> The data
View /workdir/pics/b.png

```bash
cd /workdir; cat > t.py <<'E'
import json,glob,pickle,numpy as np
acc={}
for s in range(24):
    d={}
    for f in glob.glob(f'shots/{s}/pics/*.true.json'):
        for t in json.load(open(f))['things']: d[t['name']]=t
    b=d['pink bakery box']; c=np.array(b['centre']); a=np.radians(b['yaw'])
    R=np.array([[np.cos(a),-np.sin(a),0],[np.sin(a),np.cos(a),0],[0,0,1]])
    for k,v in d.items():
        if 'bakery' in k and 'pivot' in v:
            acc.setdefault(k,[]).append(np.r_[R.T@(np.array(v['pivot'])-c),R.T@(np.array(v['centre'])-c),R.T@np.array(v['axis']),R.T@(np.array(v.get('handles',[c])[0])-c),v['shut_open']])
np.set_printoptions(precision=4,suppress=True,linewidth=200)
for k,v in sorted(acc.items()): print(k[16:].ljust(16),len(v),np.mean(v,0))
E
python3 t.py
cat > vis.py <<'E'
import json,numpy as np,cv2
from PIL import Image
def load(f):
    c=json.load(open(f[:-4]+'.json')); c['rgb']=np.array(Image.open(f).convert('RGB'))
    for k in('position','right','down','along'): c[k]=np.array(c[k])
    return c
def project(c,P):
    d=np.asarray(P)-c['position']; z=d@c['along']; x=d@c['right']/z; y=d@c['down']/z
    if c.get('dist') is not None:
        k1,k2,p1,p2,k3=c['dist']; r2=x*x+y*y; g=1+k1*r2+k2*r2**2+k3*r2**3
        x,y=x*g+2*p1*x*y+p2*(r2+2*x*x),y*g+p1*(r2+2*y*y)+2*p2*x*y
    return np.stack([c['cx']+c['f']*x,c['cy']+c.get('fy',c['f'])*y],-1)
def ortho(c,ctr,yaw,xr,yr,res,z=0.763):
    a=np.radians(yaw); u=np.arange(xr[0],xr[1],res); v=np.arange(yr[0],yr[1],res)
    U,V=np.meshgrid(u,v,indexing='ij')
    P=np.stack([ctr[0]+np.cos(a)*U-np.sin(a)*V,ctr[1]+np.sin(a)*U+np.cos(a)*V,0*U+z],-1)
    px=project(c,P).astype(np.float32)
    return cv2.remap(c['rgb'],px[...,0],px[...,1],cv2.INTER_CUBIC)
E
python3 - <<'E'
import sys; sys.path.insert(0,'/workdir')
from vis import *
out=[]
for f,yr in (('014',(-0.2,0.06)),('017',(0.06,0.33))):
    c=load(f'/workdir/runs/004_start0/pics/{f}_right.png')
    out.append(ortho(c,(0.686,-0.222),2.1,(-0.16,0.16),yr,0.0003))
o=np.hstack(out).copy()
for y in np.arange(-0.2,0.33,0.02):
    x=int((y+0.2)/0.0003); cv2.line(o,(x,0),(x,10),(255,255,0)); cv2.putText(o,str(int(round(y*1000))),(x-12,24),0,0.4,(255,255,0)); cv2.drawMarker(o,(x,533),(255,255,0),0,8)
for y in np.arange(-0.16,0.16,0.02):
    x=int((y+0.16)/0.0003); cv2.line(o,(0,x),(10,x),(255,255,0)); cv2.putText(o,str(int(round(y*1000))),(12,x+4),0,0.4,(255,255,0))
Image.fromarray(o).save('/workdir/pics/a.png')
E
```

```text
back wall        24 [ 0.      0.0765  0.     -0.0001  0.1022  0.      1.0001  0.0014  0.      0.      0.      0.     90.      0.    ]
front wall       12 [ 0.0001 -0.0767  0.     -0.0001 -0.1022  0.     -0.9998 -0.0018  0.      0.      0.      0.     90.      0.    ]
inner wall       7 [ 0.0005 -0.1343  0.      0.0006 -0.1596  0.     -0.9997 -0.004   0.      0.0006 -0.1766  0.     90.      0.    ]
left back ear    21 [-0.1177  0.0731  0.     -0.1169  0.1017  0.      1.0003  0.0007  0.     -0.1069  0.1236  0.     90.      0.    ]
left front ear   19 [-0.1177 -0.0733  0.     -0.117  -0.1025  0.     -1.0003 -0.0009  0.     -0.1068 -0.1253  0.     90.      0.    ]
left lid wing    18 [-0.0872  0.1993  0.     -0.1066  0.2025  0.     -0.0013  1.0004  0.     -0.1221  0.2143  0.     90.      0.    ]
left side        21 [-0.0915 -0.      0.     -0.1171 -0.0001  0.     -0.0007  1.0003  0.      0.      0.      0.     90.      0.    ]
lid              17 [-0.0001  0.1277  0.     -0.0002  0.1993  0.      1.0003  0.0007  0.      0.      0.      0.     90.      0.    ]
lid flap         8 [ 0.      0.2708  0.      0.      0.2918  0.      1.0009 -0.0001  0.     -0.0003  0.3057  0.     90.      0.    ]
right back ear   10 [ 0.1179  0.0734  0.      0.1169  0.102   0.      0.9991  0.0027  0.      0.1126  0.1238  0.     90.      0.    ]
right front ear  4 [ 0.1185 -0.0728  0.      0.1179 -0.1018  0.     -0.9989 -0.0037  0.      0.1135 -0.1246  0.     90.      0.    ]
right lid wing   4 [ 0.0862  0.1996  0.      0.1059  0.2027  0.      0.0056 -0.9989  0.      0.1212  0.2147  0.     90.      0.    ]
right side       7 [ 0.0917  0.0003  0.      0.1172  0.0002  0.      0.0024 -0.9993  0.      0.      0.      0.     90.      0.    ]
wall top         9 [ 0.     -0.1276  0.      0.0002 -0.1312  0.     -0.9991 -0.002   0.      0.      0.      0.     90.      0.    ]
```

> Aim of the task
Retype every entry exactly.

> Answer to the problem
View /workdir/pics/b.png

```bash
cd /workdir; cat > t.py <<'E'
import json,glob,pickle,numpy as np
acc={}
for s in range(24):
    d={}
    for f in glob.glob(f'shots/{s}/pics/*.true.json'):
        for t in json.load(open(f))['things']: d[t['name']]=t
    b=d['pink bakery box']; c=np.array(b['centre']); a=np.radians(b['yaw'])
    R=np.array([[np.cos(a),-np.sin(a),0],[np.sin(a),np.cos(a),0],[0,0,1]])
    for k,v in d.items():
        if 'bakery' in k and 'pivot' in v:
            acc.setdefault(k,[]).append(np.r_[R.T@(np.array(v['pivot'])-c),R.T@(np.array(v['centre'])-c),R.T@np.array(v['axis']),R.T@(np.array(v.get('handles',[c])[0])-c),v['shut_open']])
np.set_printoptions(precision=4,suppress=True,linewidth=200)
for k,v in sorted(acc.items()): print(k[16:].ljust(16),len(v),np.mean(v,0))
E
python3 t.py
cat > vis.py <<'E'
import json,numpy as np,cv2
from PIL import Image
def load(f):
    c=json.load(open(f[:-4]+'.json')); c['rgb']=np.array(Image.open(f).convert('RGB'))
    for k in('position','right','down','along'): c[k]=np.array(c[k])
    return c
def project(c,P):
    d=np.asarray(P)-c['position']; z=d@c['along']; x=d@c['right']/z; y=d@c['down']/z
    if c.get('dist') is not None:
        k1,k2,p1,p2,k3=c['dist']; r2=x*x+y*y; g=1+k1*r2+k2*r2**2+k3*r2**3
        x,y=x*g+2*p1*x*y+p2*(r2+2*x*x),y*g+p1*(r2+2*y*y)+2*p2*x*y
    return np.stack([c['cx']+c['f']*x,c['cy']+c.get('fy',c['f'])*y],-1)
def ortho(c,ctr,yaw,xr,yr,res,z=0.763):
    a=np.radians(yaw); u=np.arange(xr[0],xr[1],res); v=np.arange(yr[0],yr[1],res)
    U,V=np.meshgrid(u,v,indexing='ij')
    P=np.stack([ctr[0]+np.cos(a)*U-np.sin(a)*V,ctr[1]+np.sin(a)*U+np.cos(a)*V,0*U+z],-1)
    px=project(c,P).astype(np.float32)
    return cv2.remap(c['rgb'],px[...,0],px[...,1],cv2.INTER_CUBIC)
E
python3 - <<'E'
import sys; sys.path.insert(0,'/workdir')
from vis import *
out=[]
for f,yr in (('014',(-0.2,0.06)),('017',(0.06,0.33))):
    c=load(f'/workdir/runs/004_start0/pics/{f}_right.png')
    out.append(ortho(c,(0.686,-0.222),2.1,(-0.16,0.16),yr,0.0003))
o=np.hstack(out).copy()
for y in np.arange(-0.2,0.33,0.02):
    x=int((y+0.2)/0.0003); cv2.line(o,(x,0),(x,10),(255,255,0)); cv2.putText(o,str(int(round(y*1000))),(x-12,24),0,0.4,(255,255,0)); cv2.drawMarker(o,(x,533),(255,255,0),0,8)
for y in np.arange(-0.16,0.16,0.02):
    x=int((y+0.16)/0.0003); cv2.line(o,(0,x),(10,x),(255,255,0)); cv2.putText(o,str(int(round(y*1000))),(12,x+4),0,0.4,(255,255,0))
Image.fromarray(o).save('/workdir/pics/a.png')
E
```

```text
back wall        24 [ 0.      0.0765  0.     -0.0001  0.1022  0.      1.0001  0.0014  0.      0.      0.      0.     90.      0.    ]
front wall       12 [ 0.0001 -0.0767  0.     -0.0001 -0.1022  0.     -0.9998 -0.0018  0.      0.      0.      0.     90.      0.    ]
inner wall       7 [ 0.0005 -0.1343  0.      0.0006 -0.1596  0.     -0.9997 -0.004   0.      0.0006 -0.1766  0.     90.      0.    ]
left back ear    21 [-0.1177  0.0731  0.     -0.1169  0.1017  0.      1.0003  0.0007  0.     -0.1069  0.1236  0.     90.      0.    ]
left front ear   19 [-0.1177 -0.0733  0.     -0.117  -0.1025  0.     -1.0003 -0.0009  0.     -0.1068 -0.1253  0.     90.      0.    ]
left lid wing    18 [-0.0872  0.1993  0.     -0.1066  0.2025  0.     -0.0013  1.0004  0.     -0.1221  0.2143  0.     90.      0.    ]
left side        21 [-0.0915 -0.      0.     -0.1171 -0.0001  0.     -0.0007  1.0003  0.      0.      0.      0.     90.      0.    ]
lid              17 [-0.0001  0.1277  0.     -0.0002  0.1993  0.      1.0003  0.0007  0.      0.      0.      0.     90.      0.    ]
lid flap         8 [ 0.      0.2708  0.      0.      0.2918  0.      1.0009 -0.0001  0.     -0.0003  0.3057  0.     90.      0.    ]
right back ear   10 [ 0.1179  0.0734  0.      0.1169  0.102   0.      0.9991  0.0027  0.      0.1126  0.1238  0.     90.      0.    ]
right front ear  4 [ 0.1185 -0.0728  0.      0.1179 -0.1018  0.     -0.9989 -0.0037  0.      0.1135 -0.1246  0.     90.      0.    ]
right lid wing   4 [ 0.0862  0.1996  0.      0.1059  0.2027  0.      0.0056 -0.9989  0.      0.1212  0.2147  0.     90.      0.    ]
right side       7 [ 0.0917  0.0003  0.      0.1172  0.0002  0.      0.0024 -0.9993  0.      0.      0.      0.     90.      0.    ]
wall top         9 [ 0.     -0.1276  0.      0.0002 -0.1312  0.     -0.9991 -0.002   0.      0.      0.      0.     90.      0.    ]
```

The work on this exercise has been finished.